Eat yourself thin on the New Nordic Diet

Scientists are busy testing the health effects of Noma’s touted cuisine; the early results are turning heads

If you find it hard to believe that Denmark, the home of hotdog wagons, rémoulade, and Danish pastries could have a slimming national cuisine, it’s worth remembering that it’s also the home of whole-grain rye bread, root vegetables, fresh fish and seaweed.

While the former foods still make up a large part of the average Dane’s diet, a new way of eating focuses on the latter, plus ingredients like game meats, cabbage, wild berries, and the occasional dandelion or two.

What has been dubbed ‘New Nordic cuisine’ has taken hold in Denmark and beyond, in large part due to the influence of the renowned chef Claus Meyer. Besides co-founding the award-winning Copenhagen restaurant Noma (its name is a contraction of the Danish words for ‘Nordic food’), Meyer has spent the last decade encouraging people to eat seasonal, local foods, and even to forage for their salads.

He recently paired up with researchers from the University of Copenhagen’s Faculty of Life Sciences (LIFE) to develop menus for a series of scientific studies on the health effects of New Nordic-style eating.

Preliminary results from one of those studies are certain to grab the attention of nutrition experts and dieters around the world.

As part of a 26-week study, LIFE researchers fed 181 overweight adults one of two different diets: an ‘average Danish diet’, comprised of the dishes currently most eaten in Denmark, including many imported foods, or the New Nordic Diet, with Meyer-designed meals made of local and seasonal whole foods. All of the participants were encouraged to eat until they were fully satisfied, paying some attention to portion size, but never counting calories.

Halfway into the study, the 113 participants on the New Nordic Diet had lost an average of 3.1 kgs each, whilst the 68 participants eating the average Danish diet had lost just 1.6 kgs. LIFE associate professor Thomas Meinert Larsen, who leads the study, presented the preliminary results at the European Nutrition Conference in Madrid last month. The study’s final results are expected in spring 2012.

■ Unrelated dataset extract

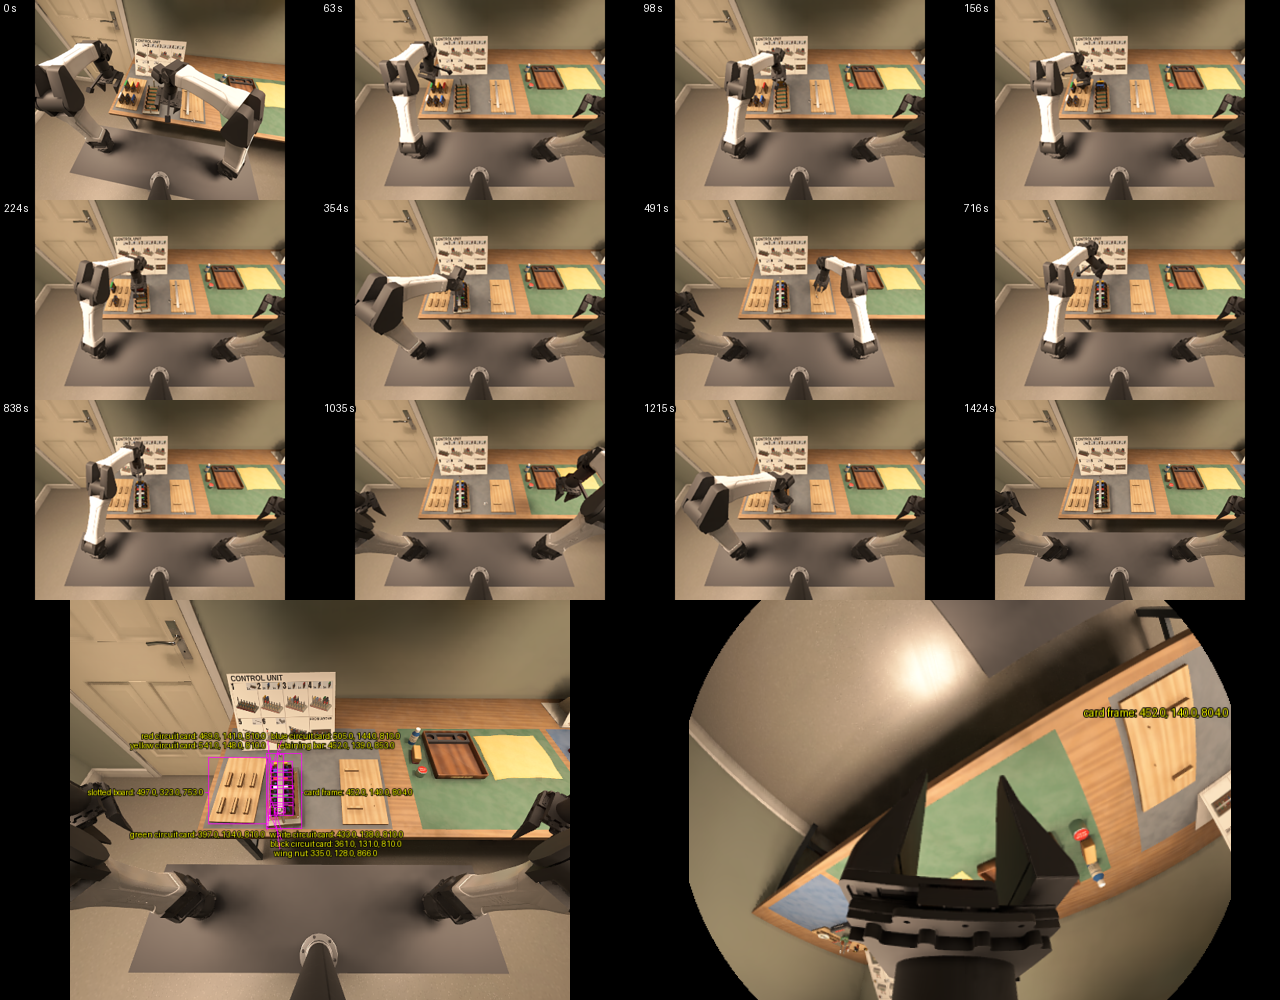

Letting participants eat until they were satisfied allowed researchers to compare the “satiating effects” of the two diets, Larsen said.

And while Noma – with its months’ long waiting list and 2,500 kroner prix fixe – may represent the paragon of New Nordic cuisine, Larsen emphasised that making your own food at home is an essential aspect of the New Nordic Diet.

“When you cook the foods yourself, you know exactly what the ingredients are, you know where they come from, if they are healthy, and also if they were prepared in a healthy way.”

Likewise, learning to cook New Nordic-style meals is part of another large, ongoing LIFE study involving school children. As part of its New Nordic school food study, third and fourth graders from nine primary schools are learning to prepare their own exotic-sounding New Nordic meals like wild boar patties with mashed peas and root vegetables, or Jerusalem artichoke soup with hazelnuts and chervil.

Whilst the children eat, cook and learn about New Nordic foods over the course of the 2011-2012 school year, researchers are busy measuring changes to everything from their fat-to-muscle ratios and blood pressure, to sleeping patterns, concentration levels, and learning abilities.

Professor Kim Fleischer Michaelsen, who heads LIFE’s New Nordic school food study, said that even though New Nordic cuisine may include unusual ingredients like wild garlic and dandelions it’s neither exclusive nor elite.

“It’s very important to us to point out that the New Nordic Diet is different from Noma. Of course, the principle of using natural, local foods is the same. But the New Nordic Diet isn’t about being sophisticated,” Michaelsen said. “It’s everyday food.”